Discipline: It was rare to see officers break formation from a police line and
pursue suspects, even those who threw objects at police or vandalized property.
That's because it often didn't work. In one instance Monday, militant
demonstrators quickly overwhelmed an officer. He backed off and they scattered.

On Thursday, in a chaotic scuffle in the Sears parking lot, individual officers
broke away and chased individual protesters.

Divide and conquer: Throughout the week, lines of advancing officers — yelling
"Move! Move!" — forced demonstrators who assembled in streets without permits to
move from areas closest to the Xcel. Sometimes, the police were on horseback.
Bicycle officers also used their bikes, held out in front of them as shields, to
reinforce lines.

Advancing lines of police often took advantage of moments when gaps formed
within a large group of two dozen demonstrators, creating new lines between
them. Then they drove the groups in opposite directions. They parked heavy
equipment, such as snowplows, at key intersections.

For example, on Monday, police drove a group massing at Kellogg Boulevard and
Wabasha Street up Wabasha and split the group, eventually forcing one to Seventh
and Jackson streets, and the other across the Robert Street Bridge.
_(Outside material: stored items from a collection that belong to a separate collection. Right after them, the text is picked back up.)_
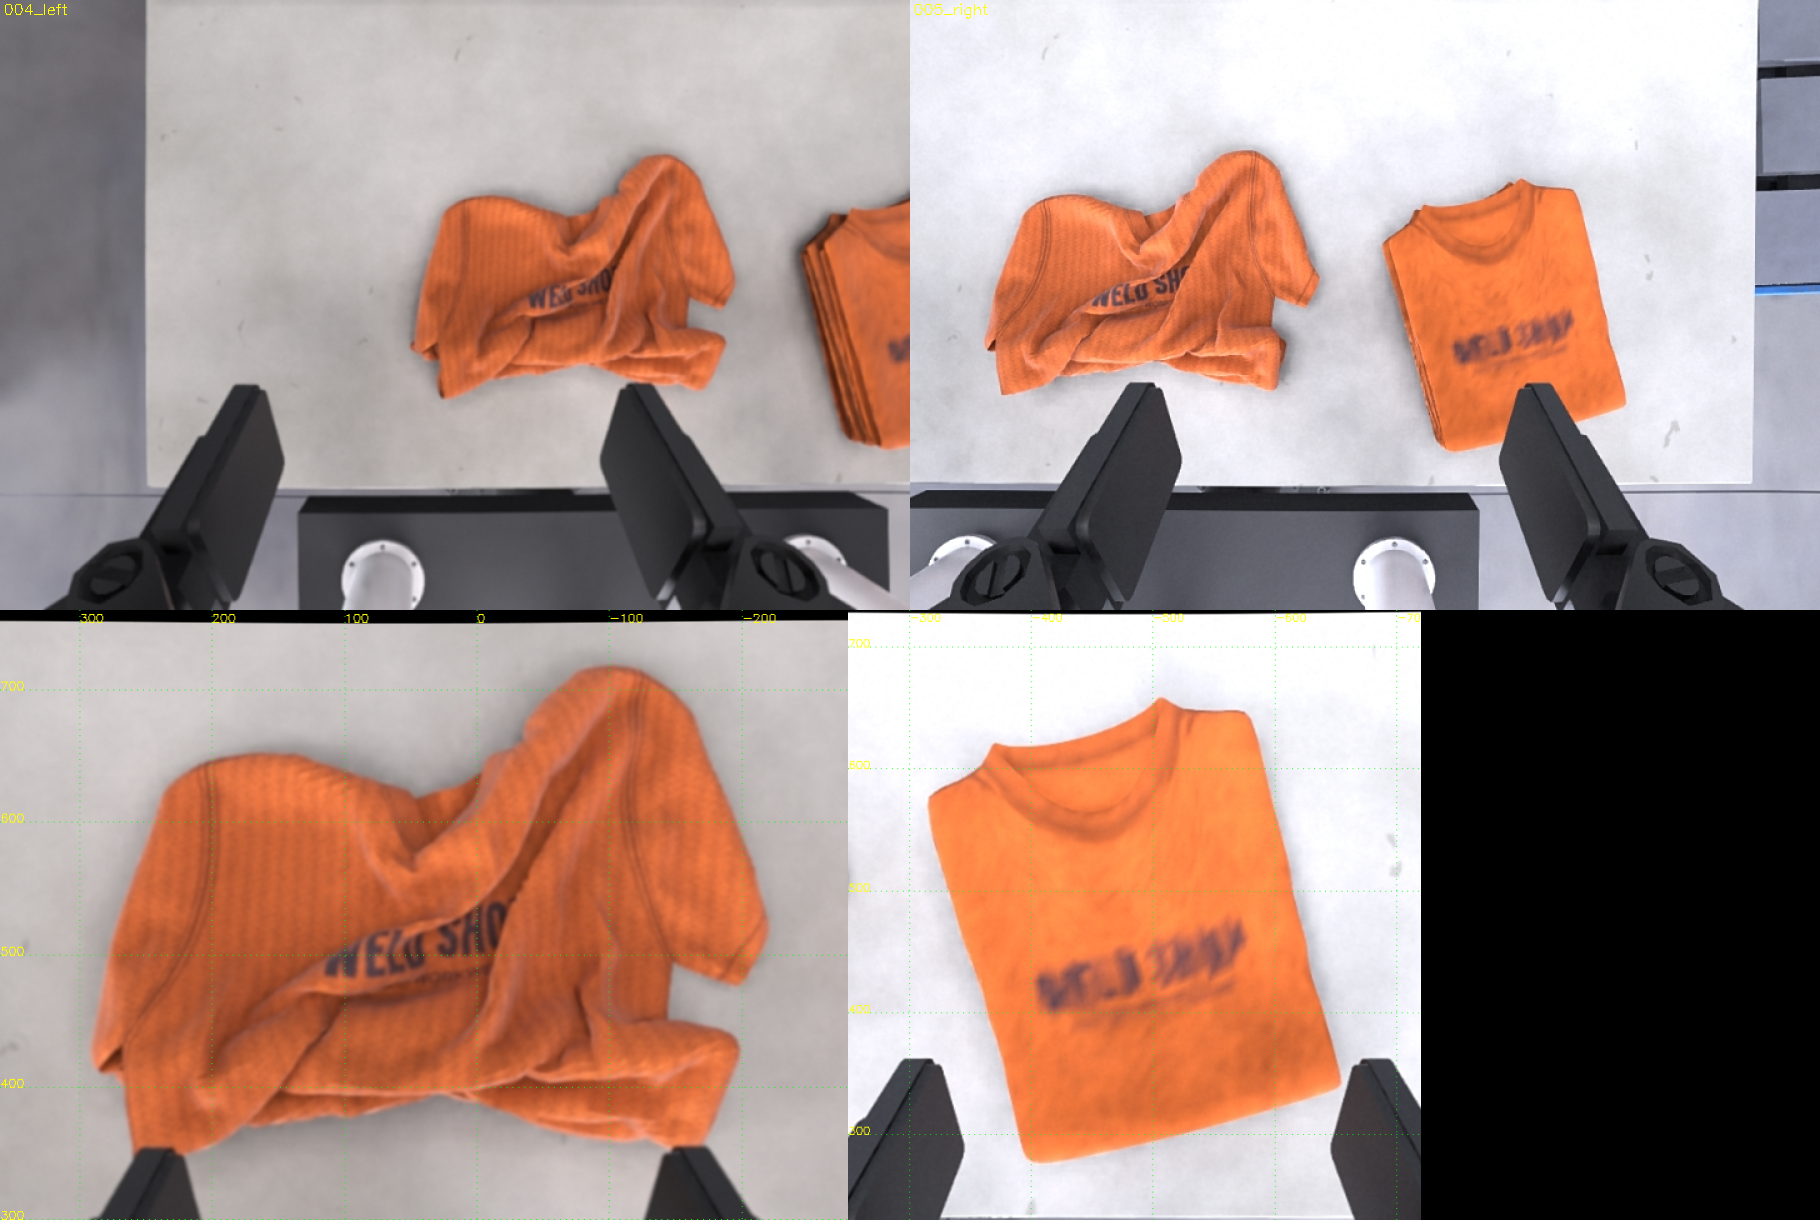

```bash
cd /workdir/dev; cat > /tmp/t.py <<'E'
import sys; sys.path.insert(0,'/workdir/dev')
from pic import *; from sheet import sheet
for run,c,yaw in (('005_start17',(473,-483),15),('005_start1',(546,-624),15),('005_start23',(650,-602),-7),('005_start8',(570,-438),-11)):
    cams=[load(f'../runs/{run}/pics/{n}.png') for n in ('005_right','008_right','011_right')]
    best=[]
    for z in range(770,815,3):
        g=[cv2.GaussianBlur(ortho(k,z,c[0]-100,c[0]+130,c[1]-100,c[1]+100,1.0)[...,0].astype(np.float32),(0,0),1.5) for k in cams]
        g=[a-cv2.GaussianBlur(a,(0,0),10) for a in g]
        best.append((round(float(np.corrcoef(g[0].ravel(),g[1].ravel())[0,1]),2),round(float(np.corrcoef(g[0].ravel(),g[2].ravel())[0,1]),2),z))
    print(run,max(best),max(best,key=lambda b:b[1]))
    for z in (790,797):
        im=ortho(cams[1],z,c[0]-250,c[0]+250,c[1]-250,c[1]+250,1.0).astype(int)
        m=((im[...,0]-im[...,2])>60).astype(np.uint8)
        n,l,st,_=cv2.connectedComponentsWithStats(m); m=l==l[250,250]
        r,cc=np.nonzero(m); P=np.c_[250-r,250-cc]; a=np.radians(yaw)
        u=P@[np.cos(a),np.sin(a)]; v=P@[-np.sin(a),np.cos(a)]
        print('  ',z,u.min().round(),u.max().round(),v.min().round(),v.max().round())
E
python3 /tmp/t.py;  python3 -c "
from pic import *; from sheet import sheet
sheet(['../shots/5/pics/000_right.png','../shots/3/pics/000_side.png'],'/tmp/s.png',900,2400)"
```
Adaptation: On Monday, police chased people who were shattering windows,
throwing rocks, slashing tires and blocking traffic and arrested nearly 300
people. But police discovered the protesters "liked having us chase them around"
and "that wasn't terribly effective for us," Harrington said.

So, when police had information Thursday that protesters wanted to "use arson to
disrupt the convention, to take out parts of downtown St. Paul," officers kept
them from getting close enough to try, Harrington said.

Less-lethal weapons and buffers: When a police line advanced on a group, it was
slow and deliberate. In cases where police gave a warning, anyone who didn't
retreat at least 10 feet from the line often became the target of pepper spray.

Police effectively increased this buffer zone by deploying tear gas, shooting
pepper-spray projectiles, and lobbing smoke grenades and flash-bangs.

Officials steadfastly denied shooting rubber bullets, and the Pioneer Press was
unable to verify alternative media reports and demonstrator claims that they had
been used.

With gusty winds on some days, tear gas occasionally caused burning nostrils and
eyes, and irritated skin for bystanders a block away. Pioneer Press reporters
also witnessed anarchists cheering and taunting police when officers announced a
"final warning" that they were about to use their less-lethal weapons.

Jason Hoppin, Frederick Melo, Julio Ojeda-Zapata, Tad Vezner and Michael Marchio
contributed to this report.


Editor's note: Among the group of media representatives delivering petitions to
St. Paul and Ramsey County officials Friday was Mike Bucsko, executive director
of the Newspaper Guild of the Twin Cities. The union represents journalists at
the Pioneer Press, including photographer/videographer Ben Garvin, who was
arrested Thursday evening and cited with a misdemeanor for unlawful assembly.